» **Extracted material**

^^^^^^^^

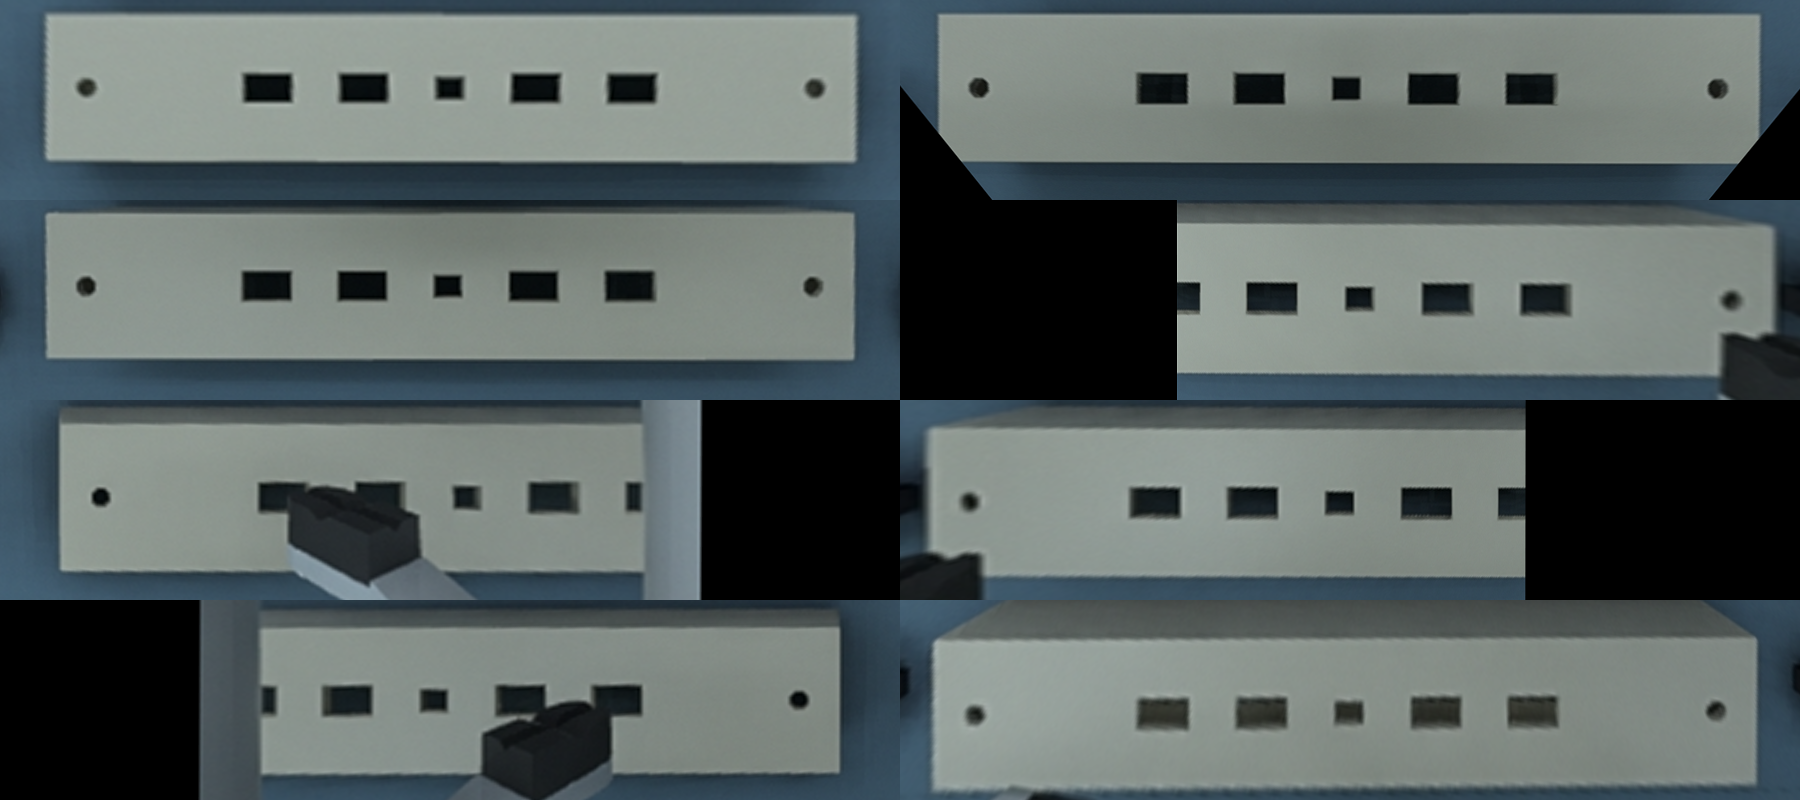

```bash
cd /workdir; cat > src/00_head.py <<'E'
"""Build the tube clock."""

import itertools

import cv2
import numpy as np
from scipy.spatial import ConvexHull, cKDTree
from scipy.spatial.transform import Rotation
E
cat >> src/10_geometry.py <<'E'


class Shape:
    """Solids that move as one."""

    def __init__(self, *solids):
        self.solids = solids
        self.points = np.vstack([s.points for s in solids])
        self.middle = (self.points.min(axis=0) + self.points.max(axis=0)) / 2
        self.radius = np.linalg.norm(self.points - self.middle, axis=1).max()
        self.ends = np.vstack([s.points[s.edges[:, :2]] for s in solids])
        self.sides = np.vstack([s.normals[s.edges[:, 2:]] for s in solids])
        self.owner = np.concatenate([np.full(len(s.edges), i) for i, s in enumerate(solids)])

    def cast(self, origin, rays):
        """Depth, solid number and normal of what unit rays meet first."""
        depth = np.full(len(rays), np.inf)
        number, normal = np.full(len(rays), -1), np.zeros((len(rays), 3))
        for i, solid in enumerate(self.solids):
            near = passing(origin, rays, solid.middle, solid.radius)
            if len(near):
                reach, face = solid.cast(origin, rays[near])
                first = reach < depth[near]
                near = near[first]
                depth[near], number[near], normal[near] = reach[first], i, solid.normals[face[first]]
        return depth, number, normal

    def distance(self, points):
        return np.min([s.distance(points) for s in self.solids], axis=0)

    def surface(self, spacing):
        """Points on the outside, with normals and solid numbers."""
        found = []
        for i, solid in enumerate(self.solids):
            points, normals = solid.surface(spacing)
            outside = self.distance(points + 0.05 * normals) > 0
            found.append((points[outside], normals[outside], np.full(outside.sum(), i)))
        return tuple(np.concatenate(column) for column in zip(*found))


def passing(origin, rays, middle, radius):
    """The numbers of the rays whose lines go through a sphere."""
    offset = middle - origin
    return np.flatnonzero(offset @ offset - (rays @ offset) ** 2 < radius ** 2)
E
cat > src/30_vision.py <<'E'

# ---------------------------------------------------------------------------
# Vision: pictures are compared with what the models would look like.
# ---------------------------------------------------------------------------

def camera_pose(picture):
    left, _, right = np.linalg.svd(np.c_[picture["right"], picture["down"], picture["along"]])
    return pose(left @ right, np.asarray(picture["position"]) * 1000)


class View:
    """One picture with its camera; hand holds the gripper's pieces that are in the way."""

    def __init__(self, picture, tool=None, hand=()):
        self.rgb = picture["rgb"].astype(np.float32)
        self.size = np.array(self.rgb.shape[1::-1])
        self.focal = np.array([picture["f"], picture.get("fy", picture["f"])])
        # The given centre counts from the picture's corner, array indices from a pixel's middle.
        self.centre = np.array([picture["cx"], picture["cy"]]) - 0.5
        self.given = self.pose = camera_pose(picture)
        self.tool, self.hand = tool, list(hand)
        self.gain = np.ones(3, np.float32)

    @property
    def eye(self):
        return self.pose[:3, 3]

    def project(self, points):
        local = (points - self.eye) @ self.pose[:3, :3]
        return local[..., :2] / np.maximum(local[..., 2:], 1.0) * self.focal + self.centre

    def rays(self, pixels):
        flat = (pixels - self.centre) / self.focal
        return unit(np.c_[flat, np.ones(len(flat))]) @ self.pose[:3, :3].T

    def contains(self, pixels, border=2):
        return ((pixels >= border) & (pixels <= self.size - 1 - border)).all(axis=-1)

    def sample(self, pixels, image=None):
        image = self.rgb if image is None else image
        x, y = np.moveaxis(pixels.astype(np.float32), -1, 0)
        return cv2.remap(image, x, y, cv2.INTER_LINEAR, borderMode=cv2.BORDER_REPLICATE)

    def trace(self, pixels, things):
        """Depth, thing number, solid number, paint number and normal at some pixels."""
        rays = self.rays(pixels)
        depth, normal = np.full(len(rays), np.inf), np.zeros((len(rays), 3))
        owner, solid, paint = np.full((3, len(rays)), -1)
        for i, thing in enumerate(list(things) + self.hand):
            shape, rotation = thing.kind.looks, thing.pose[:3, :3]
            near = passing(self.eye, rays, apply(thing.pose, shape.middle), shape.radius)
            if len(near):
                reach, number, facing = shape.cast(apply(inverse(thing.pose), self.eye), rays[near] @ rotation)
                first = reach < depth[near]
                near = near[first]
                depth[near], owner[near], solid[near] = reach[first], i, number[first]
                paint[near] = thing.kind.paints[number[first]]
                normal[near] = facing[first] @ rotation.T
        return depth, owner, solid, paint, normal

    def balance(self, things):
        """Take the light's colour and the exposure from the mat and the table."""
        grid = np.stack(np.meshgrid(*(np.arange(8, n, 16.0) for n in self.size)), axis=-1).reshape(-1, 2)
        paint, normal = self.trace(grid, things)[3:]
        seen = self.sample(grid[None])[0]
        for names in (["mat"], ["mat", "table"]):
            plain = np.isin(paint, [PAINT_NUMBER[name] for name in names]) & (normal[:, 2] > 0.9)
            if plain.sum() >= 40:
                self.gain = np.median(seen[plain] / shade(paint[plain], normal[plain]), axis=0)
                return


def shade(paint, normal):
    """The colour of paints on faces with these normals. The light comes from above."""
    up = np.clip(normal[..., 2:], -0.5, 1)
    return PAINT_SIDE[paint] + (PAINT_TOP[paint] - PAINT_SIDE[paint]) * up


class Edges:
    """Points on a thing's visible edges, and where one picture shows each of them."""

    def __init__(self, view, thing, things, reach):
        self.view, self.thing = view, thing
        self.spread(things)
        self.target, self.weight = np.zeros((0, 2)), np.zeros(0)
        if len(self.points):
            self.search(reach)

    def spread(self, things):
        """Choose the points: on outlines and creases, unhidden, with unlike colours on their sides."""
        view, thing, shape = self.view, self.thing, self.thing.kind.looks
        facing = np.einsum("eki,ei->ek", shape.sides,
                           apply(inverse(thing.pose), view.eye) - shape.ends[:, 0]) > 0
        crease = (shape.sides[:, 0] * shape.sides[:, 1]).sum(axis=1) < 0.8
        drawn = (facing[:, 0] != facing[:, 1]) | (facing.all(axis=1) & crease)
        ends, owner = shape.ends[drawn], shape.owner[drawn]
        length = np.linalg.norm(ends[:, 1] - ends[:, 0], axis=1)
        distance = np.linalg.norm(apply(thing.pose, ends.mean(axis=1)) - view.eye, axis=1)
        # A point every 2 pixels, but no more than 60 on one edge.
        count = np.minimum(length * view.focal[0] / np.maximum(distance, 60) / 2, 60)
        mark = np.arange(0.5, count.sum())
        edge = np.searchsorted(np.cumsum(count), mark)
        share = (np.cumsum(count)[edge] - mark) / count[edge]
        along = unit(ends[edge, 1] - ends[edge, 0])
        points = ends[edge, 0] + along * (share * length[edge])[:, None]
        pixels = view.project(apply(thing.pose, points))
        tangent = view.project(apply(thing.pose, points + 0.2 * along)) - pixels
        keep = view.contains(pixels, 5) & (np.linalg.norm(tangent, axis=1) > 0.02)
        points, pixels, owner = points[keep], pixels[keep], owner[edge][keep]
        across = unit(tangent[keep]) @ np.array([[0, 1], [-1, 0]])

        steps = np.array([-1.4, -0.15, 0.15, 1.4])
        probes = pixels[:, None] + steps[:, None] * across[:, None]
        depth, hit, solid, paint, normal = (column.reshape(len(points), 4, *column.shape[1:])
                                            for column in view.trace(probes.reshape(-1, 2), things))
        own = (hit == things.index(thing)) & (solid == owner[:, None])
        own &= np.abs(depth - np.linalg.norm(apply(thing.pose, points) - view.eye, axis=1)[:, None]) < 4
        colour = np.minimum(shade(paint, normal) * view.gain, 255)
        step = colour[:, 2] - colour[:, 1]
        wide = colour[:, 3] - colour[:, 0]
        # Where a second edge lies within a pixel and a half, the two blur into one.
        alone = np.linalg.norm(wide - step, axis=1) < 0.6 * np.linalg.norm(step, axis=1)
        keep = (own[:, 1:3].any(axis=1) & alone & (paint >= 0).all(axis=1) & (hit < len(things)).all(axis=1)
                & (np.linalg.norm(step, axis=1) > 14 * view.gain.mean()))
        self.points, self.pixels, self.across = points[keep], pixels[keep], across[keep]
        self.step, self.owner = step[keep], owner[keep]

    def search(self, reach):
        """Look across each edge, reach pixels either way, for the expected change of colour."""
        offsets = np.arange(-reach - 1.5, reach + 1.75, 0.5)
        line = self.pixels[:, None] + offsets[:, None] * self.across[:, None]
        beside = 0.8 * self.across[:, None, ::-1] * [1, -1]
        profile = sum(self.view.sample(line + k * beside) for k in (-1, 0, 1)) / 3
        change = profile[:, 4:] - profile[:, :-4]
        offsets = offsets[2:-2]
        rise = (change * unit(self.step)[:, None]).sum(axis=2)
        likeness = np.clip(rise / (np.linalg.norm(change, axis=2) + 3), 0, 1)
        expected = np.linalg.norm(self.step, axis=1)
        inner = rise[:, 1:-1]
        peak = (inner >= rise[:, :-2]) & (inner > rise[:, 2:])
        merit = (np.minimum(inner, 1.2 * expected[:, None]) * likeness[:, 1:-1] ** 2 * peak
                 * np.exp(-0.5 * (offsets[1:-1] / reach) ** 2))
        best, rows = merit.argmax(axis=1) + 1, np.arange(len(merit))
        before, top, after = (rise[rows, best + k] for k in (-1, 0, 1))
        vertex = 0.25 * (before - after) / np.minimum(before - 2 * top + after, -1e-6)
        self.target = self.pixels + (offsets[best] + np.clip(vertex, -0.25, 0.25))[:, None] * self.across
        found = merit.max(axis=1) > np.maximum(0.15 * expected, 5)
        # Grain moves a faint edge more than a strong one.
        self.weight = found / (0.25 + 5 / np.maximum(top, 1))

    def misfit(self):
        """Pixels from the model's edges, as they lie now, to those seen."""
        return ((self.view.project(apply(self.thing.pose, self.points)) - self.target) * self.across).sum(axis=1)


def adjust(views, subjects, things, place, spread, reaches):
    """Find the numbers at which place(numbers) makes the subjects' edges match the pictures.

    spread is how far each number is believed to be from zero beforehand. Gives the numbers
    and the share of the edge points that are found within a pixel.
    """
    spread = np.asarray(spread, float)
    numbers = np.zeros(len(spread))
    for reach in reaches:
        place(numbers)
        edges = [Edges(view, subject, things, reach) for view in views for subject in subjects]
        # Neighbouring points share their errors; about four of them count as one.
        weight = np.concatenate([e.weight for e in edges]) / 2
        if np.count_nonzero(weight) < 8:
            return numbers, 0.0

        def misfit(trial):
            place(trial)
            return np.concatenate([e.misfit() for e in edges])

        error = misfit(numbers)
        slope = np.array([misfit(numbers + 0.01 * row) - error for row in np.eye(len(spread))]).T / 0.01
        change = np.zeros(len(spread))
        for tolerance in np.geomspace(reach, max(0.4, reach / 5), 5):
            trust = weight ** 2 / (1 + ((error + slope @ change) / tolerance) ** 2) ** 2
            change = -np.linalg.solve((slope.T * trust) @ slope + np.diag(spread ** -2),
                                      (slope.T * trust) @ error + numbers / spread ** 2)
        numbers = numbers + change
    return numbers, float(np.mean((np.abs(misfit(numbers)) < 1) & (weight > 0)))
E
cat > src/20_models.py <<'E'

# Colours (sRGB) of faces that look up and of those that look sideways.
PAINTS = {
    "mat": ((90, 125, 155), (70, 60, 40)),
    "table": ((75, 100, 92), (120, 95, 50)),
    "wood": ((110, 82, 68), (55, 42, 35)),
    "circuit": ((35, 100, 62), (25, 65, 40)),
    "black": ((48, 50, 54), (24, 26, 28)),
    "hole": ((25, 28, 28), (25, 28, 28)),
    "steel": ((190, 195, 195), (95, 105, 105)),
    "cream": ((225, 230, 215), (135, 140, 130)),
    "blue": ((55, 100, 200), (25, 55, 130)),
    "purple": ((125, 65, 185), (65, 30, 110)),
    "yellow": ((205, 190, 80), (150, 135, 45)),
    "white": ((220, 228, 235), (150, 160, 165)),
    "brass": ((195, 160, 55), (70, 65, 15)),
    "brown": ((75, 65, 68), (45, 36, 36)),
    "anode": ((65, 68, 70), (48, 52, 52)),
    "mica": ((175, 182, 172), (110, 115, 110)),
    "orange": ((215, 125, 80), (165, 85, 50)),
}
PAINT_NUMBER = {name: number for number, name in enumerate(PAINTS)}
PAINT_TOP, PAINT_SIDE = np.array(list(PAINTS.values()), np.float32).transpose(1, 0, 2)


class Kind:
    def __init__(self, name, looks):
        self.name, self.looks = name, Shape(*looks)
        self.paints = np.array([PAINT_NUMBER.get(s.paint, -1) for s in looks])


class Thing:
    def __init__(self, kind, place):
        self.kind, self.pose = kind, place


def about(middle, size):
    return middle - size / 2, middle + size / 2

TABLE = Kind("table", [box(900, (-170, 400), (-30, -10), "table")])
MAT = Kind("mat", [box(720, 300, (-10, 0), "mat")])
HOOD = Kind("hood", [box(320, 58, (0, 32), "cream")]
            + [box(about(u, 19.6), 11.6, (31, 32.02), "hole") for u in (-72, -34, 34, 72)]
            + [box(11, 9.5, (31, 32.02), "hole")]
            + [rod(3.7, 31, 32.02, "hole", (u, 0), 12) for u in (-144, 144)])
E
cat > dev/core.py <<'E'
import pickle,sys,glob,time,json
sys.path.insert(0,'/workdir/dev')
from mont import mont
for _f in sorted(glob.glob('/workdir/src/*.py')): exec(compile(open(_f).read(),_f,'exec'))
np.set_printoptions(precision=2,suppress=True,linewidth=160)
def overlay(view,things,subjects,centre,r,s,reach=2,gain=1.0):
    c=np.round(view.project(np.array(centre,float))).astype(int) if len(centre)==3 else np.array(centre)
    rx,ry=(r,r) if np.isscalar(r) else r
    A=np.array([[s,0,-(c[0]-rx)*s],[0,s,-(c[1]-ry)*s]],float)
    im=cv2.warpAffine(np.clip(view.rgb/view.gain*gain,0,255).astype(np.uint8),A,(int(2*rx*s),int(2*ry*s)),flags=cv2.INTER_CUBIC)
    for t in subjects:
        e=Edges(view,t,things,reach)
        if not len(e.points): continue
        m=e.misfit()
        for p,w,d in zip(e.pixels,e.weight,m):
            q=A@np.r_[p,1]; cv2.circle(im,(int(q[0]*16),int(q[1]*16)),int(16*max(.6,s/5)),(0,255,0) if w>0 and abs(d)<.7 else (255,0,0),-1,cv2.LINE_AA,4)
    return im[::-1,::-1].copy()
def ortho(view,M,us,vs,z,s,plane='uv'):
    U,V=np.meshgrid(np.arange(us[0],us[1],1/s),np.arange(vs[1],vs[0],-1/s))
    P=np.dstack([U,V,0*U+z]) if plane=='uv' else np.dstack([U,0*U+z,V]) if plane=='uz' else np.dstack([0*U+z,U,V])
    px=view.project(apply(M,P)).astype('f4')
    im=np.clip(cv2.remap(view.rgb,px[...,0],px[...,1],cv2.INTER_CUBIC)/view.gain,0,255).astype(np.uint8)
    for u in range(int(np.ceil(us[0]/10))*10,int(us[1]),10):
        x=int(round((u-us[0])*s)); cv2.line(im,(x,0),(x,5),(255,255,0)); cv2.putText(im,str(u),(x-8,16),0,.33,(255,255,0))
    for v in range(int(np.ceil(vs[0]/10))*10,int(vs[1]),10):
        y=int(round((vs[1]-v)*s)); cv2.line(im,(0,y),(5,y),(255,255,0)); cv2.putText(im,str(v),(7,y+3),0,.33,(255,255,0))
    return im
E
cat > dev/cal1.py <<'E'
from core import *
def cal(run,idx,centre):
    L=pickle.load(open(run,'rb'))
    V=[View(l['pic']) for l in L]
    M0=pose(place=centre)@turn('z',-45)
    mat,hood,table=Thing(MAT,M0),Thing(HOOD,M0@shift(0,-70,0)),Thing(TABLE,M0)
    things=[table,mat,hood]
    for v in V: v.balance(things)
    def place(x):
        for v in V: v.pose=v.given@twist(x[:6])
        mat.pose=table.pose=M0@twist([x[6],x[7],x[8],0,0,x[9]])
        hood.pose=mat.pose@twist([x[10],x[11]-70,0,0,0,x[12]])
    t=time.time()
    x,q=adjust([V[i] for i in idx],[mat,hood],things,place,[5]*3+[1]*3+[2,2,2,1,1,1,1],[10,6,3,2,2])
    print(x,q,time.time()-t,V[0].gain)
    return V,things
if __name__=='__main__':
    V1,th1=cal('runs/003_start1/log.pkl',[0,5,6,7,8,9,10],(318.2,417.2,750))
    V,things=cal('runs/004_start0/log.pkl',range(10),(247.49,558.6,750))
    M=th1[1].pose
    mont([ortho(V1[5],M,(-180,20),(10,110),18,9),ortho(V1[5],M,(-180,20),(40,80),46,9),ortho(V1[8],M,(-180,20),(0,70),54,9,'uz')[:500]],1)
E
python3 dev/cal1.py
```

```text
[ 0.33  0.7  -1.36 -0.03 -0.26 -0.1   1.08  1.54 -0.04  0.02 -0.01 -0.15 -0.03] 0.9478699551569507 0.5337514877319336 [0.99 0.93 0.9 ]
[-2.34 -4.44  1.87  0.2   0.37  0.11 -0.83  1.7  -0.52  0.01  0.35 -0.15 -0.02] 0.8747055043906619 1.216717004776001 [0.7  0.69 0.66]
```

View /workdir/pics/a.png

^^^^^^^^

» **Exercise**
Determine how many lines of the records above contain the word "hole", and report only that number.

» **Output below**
4